Saturday 15 February 2014

1985 AD

Poul Anderson, The Shield Of Time (New York, 1991).

Part One of The Shield Of Time is a mere six pages, as also is the first chapter, headed 1985 A.D., of Part Two. Some Poul Anderson novels contain brief, scene-setting, introductory chapters that I tend to skip on rereading although in fact all prose by Anderson does bear careful rereading.

After we have read some reminiscences by a Russian Army private lost among the Afghan hills, a Soviet captain on a solitary secret mission entrusts the private with an archaeological find unearthed by an explosion and helps him to find his base.

Some passages are recognized as significant later:

"To Yuri Alexeievitch Garshin, the captain appeared as an angel from his grandmother's Heaven.
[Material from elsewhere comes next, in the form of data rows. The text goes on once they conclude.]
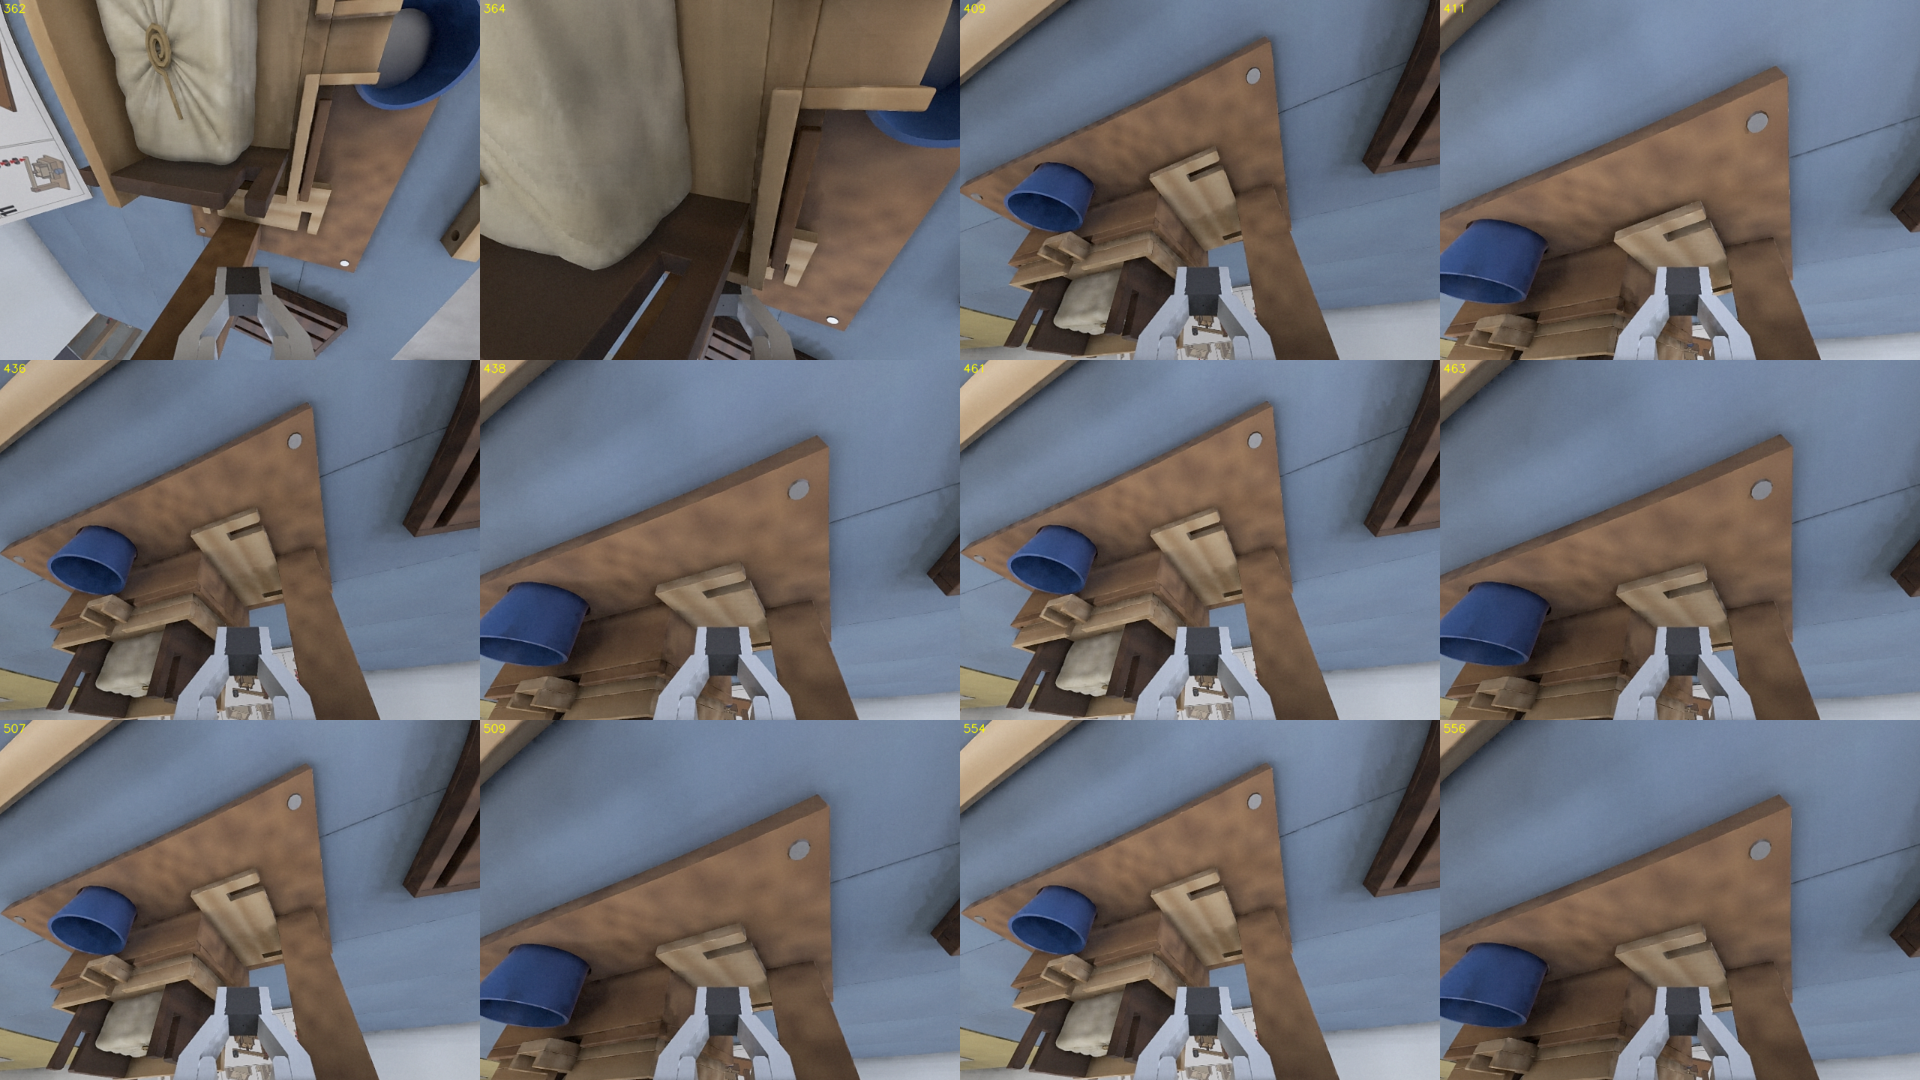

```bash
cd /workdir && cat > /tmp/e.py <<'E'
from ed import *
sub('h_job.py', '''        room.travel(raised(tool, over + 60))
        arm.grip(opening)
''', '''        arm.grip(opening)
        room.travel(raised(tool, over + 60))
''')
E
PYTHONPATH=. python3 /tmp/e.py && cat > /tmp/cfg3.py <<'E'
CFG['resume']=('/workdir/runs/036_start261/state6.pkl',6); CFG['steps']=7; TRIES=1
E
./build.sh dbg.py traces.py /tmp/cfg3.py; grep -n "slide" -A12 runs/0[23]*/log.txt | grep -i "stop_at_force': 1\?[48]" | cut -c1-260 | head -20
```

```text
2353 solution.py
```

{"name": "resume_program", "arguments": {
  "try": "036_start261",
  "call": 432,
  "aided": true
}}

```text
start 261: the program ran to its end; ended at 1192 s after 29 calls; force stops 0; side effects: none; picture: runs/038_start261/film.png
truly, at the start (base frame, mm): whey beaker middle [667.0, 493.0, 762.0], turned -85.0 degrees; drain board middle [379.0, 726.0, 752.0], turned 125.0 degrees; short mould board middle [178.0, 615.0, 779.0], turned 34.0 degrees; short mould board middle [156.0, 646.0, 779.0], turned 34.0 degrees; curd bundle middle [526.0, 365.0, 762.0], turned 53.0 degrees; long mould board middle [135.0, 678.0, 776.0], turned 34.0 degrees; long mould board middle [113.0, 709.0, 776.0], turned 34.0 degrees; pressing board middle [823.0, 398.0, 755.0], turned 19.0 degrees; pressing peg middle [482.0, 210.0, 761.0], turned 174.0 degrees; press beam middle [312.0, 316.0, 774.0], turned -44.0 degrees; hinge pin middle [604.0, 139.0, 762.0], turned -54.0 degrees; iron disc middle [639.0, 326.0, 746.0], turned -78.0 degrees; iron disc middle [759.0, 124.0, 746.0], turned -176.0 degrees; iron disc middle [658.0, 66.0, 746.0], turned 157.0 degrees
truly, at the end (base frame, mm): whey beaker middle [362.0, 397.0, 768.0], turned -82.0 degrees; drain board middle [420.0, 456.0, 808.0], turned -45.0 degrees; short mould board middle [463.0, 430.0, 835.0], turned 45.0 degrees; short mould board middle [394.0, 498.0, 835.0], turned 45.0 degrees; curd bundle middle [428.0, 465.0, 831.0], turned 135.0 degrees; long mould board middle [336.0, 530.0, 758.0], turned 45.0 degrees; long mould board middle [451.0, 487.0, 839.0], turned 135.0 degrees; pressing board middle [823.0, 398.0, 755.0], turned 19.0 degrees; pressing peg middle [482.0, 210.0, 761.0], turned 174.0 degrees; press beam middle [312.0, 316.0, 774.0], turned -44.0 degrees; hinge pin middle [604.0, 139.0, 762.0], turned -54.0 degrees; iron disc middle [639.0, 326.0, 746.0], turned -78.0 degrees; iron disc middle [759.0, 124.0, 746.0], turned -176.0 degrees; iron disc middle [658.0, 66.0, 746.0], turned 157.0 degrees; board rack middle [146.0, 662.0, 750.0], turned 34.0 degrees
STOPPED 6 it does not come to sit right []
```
It was on the third day after the ambush." (p. 11)

Is the phrase "...on the third day..." significant? Anderson certainly evokes this symbolism in the opening sentence of The Day Of Their Return:

"On the third day, he arose and ascended again to the light."
- Anderson, Captain Flandry (New York, 2010), p. 75.

In any case, an angel from Heaven is significant. And, at the end of the chapter, the captain with folded arms watches the departing Garshin:

"When Garshin glanced rearward, a last time, he saw sunlight from behind the helmet make a kind of halo, as if on an angel who guarded some place mysterious and forbidden." (p. 16)

Why is this scholarly and kindly captain twice compared to an angel? Does he indeed guard and conceal a mystery? He is, if not supernatural, then at least super-temporal: a Time Patrolman visiting a timeline that he knows will be prevented. I am not sure whether this works but the idea is that, to trap the four remaining Exaltationists, the Patrol plants false historical evidence, then, when the trap has been sprung, removes the evidence.

Later, the Time Patrolman will remember having spoken with Garshin but will also know that, if he were to survey that mountainous Afghan territory again, then he would see what is described in the very brief concluding section of Part Two, also headed "1985 A.D.":

"Yuri Alexeievitch Garshin stumbled lost and alone." (p. 123)

So, from the point of view accepted by the Patrol, that apparent halo on an angel guarding a mysterious, forbidden place is not something that did happen but only something that would have happened if it had not been prevented from happening. And that is quite mysterious.